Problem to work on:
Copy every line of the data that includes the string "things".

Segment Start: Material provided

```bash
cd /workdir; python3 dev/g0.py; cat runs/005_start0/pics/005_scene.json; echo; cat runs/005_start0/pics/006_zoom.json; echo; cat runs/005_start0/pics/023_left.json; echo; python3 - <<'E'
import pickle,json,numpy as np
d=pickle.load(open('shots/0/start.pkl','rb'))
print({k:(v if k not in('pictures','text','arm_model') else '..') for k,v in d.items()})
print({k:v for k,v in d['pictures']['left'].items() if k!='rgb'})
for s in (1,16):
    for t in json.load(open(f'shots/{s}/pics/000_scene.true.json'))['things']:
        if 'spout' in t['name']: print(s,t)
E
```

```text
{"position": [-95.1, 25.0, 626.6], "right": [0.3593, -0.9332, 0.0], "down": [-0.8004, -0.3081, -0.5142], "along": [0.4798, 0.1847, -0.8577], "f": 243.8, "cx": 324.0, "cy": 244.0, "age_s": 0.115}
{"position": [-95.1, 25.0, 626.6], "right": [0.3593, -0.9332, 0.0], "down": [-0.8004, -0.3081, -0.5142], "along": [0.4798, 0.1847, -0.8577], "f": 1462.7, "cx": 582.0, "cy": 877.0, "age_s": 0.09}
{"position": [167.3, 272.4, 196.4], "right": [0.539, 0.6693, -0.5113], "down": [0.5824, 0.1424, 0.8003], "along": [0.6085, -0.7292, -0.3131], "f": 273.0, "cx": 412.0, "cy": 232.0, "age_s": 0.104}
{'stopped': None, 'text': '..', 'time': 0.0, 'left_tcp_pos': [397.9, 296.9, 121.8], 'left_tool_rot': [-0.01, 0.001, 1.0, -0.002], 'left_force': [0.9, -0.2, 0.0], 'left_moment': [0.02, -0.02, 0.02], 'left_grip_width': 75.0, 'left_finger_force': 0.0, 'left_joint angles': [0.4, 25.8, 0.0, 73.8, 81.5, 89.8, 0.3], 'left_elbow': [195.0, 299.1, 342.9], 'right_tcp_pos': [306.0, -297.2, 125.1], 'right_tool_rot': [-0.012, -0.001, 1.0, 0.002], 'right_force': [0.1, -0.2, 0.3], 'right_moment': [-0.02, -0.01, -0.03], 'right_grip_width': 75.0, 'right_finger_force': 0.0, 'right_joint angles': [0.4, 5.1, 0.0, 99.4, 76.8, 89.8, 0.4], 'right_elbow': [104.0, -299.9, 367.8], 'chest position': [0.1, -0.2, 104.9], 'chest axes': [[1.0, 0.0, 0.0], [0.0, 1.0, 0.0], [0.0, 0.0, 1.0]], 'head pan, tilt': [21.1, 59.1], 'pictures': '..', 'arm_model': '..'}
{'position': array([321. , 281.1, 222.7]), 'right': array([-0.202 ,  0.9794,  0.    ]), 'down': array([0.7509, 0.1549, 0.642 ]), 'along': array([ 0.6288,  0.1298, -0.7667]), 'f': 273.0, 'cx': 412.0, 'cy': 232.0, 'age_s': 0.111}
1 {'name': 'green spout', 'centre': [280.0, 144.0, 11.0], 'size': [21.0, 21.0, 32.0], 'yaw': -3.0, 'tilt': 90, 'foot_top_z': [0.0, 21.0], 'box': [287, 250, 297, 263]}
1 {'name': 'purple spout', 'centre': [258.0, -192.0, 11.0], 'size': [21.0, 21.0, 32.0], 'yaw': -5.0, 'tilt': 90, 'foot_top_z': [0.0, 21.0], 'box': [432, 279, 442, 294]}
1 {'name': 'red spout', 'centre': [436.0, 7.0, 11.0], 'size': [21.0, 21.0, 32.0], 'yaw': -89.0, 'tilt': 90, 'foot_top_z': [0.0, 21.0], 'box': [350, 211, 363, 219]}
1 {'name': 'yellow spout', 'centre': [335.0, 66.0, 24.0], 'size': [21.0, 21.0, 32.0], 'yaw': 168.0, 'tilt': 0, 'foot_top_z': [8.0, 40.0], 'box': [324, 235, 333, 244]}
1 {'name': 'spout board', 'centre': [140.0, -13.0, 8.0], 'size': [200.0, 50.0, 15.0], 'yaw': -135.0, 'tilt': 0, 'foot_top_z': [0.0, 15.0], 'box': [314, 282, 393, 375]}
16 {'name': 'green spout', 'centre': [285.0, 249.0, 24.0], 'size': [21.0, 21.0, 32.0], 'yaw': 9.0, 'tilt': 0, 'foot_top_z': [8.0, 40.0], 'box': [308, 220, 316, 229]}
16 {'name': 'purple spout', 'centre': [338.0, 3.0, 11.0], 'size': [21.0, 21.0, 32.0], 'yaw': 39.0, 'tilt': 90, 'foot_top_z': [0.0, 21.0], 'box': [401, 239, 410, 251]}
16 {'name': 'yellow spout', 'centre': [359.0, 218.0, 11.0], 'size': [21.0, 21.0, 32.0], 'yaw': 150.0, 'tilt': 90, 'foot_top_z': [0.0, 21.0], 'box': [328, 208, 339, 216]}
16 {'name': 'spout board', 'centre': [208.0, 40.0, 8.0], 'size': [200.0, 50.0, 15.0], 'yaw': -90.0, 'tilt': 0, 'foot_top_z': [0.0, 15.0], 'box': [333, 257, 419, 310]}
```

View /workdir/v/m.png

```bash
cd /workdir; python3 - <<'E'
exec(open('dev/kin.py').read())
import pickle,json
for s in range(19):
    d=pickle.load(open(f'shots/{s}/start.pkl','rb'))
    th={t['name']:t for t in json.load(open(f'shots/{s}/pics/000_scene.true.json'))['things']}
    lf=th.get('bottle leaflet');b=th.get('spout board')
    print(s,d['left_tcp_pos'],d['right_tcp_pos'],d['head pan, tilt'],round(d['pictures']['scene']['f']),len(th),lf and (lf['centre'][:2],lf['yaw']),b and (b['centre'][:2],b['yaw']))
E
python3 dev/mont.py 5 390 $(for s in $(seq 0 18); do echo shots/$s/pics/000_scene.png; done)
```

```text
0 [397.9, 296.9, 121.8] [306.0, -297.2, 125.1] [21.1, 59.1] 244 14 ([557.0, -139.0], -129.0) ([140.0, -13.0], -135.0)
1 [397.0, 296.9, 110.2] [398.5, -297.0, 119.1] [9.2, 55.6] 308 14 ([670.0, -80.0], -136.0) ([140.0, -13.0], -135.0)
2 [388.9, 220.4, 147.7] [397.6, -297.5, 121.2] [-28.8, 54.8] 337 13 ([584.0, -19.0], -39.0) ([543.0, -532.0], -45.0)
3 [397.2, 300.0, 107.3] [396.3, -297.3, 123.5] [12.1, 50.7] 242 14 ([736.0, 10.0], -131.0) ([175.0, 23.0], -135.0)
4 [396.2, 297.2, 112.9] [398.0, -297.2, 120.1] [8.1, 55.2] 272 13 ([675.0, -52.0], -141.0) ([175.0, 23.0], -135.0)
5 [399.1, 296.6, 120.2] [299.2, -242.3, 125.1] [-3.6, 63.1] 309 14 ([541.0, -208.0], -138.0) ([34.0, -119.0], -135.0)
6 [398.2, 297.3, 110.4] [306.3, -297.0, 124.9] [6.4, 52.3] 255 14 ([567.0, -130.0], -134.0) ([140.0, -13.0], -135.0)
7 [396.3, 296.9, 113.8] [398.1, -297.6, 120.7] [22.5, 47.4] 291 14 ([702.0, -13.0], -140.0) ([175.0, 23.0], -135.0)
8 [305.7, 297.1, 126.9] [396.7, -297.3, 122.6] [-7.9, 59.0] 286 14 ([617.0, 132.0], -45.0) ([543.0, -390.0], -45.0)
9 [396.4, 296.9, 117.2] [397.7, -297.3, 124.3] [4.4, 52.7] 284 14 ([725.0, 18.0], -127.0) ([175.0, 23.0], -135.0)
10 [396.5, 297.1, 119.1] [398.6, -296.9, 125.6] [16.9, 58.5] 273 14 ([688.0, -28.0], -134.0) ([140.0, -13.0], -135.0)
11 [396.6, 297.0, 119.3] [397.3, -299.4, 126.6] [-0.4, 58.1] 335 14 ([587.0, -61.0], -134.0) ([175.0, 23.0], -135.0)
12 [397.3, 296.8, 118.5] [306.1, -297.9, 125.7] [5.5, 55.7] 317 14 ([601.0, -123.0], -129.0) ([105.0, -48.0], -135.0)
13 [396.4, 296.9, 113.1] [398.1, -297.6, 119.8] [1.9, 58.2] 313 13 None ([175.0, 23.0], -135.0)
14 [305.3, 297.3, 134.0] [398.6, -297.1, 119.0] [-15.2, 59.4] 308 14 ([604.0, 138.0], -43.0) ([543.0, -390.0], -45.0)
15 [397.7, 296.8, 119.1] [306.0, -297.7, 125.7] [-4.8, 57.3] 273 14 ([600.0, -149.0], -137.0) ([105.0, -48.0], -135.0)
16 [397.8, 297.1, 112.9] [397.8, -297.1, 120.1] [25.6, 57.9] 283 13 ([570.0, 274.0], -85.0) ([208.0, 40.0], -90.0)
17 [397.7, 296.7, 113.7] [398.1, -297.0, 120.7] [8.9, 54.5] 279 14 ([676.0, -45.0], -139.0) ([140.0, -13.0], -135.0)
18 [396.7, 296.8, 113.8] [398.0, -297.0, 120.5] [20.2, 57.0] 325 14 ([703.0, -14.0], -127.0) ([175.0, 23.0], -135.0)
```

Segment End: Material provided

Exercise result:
    for t in json.load(open(f'shots/{s}/pics/000_scene.true.json'))['things']:
    th={t['name']:t for t in json.load(open(f'shots/{s}/pics/000_scene.true.json'))['things']}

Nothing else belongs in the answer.